OP – Foi suficiente?
Patrus – A história
vai julgar. Vejo de maneira muito positiva os avanços que tivemos no
governo do presidente Lula e que a presidenta Dilma Rousseff tem
mantido. Agora, a questão do combate à corrupção, que penso como grande
desafio que temos efetivamente no Brasil, não é algo a se pensar apenas
no plano do Governo Federal. Há ainda os Ministérios Públicos estaduais,
as Justiças estaduais, as polícias estaduais, além da responsabilidade,
claro, dos governos municipais, e, insisto, a necessidade de abrir
espaço para participação da sociedade como outra forma de combater
vigorosamente a corrupção.
OP – O senhor considera eficiente a maneira como o PT tem enfrentando a crise do mensalão, que custou tanto ao partido? Pela condenação de líderes, estragos à sua imagem, prejuízo político...
Patrus –
Tudo aquilo que é criado pelo ser humano, consequentemente os partidos
políticos, as instituições, os movimentos sociais, expressam essa nossa
condição humana. Nada é inteiramente pronto, acabado, estamos sempre
vivendo um processo. Penso que esse caso do mensalão vai ser julgado
pela história. Sou advogado, professor de Direito, mas nunca estudei
mais a fundo a questão, razão pela qual prefiro não falar sobre o
processo, em si. No entanto, leio muitas pessoas, jornalistas, juristas,
gente que não é do PT, alguns até já foram críticos do partido em
outros momentos, que têm feito críticas duríssimas ao julgamento.

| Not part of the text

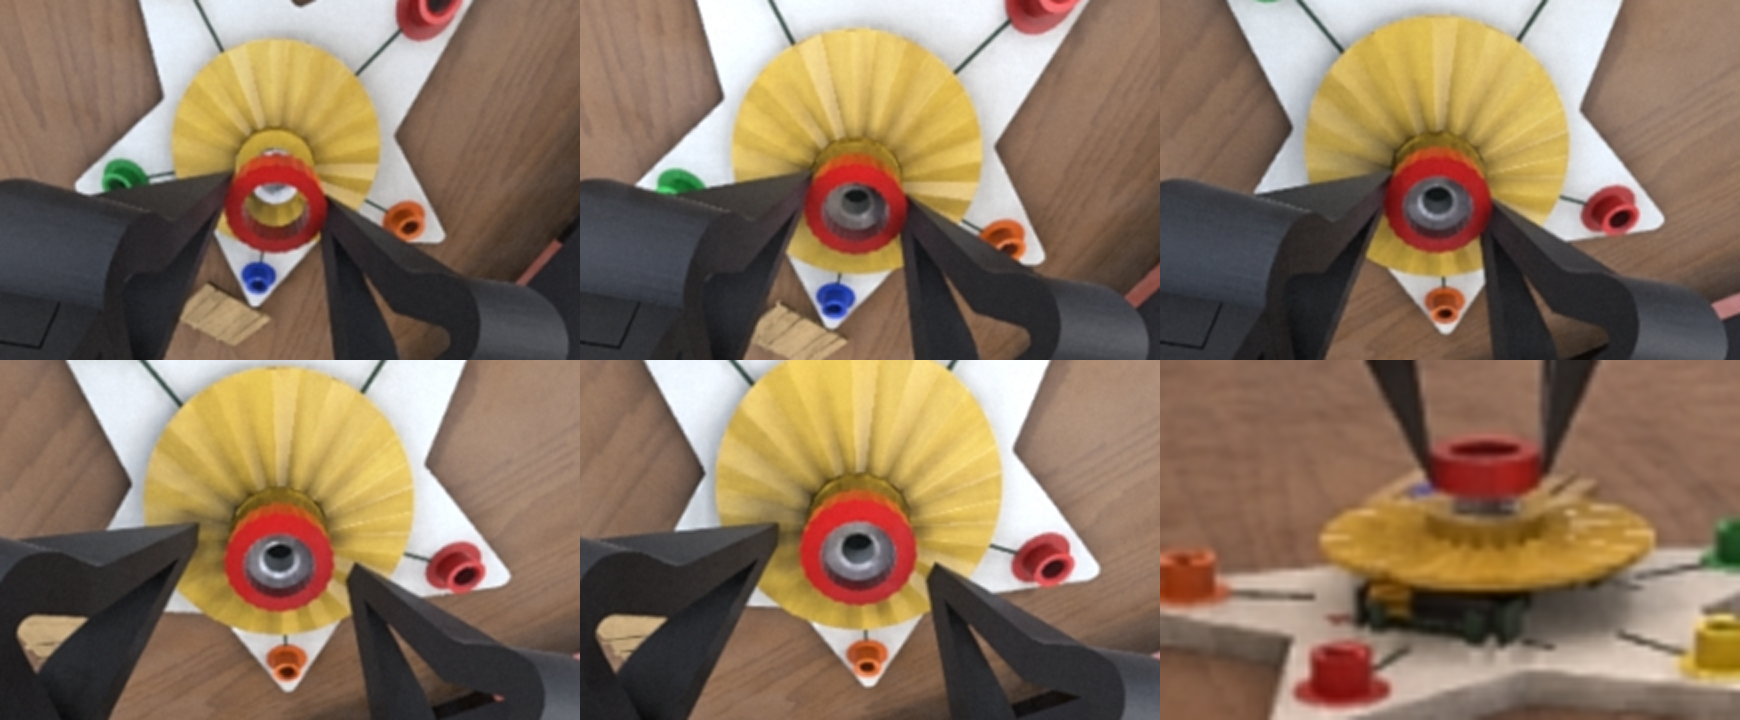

Primeiro em relação à sua dimensão teatral, quando sabemos que o
Judiciário deve sempre agir de maneira mais serena, sensata, mais
discreta. O objetivo de buscar a justiça nem sempre se articula bem com
esses espetáculos teatrais, com o ritmo dos meios de comunicação. O
segundo aspecto é que o julgamento foi muito apropriado pela imprensa,
por veículos de comunicação, e alguns, inclusive, dizem que já houve um
pré-julgamento. Ou seja, que a imprensa julgou antes, constrangendo,
até, o próprio Supremo Tribunal Federal. Há de se ressaltar, ainda, o
momento que se escolheu para o julgamento. Tinha que julgar o mensalão
exatamente no período eleitoral? Não estaria embutido nisso um desejo de
derrotar o Partido dos Trabalhadores e as forças coligadas conosco?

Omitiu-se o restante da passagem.